Come Out & Play by Patrick Tumblety
Uncomfortably Dark (September 2024)
The Synopsis
Scott has not left his house since causing the accident that killed his mother. To keep himself from harming his remaining loved ones, he repeats daily rituals and abides by superstitious, compulsive, and intrusive thoughts. He is successful in the endeavor until the night of his eighteenth birthday when something comes to tear him from the physical and mental walls he has built against the world.
Something that Scott fears has been sent by his mother to avenge her death.
Scott is not the only one in danger.
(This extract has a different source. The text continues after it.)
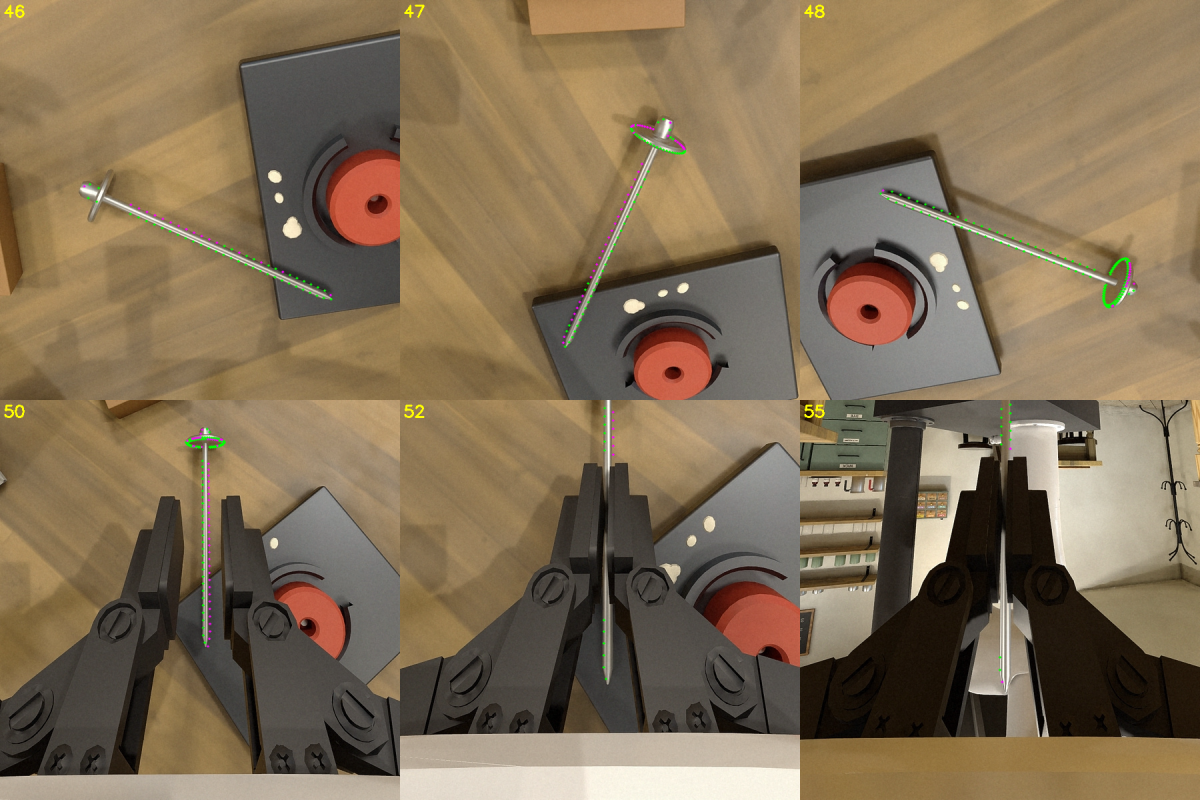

The lives of his close friends and neighbors are threatened by this supernatural family struggle. To save them, Scott will have to find the strength to survive even though he has already lost the will to live.
Come Out & Play is riddled with supernatural gore, scares, suspense, and mystery, but the thesis of the novel is to depict the horrors of living through untreated trauma, while also showing how trauma can be survived. Each character is struggling with their own unsolved issues (mental illness, loss, PTSD), which are reflected in the physical situations throughout the story.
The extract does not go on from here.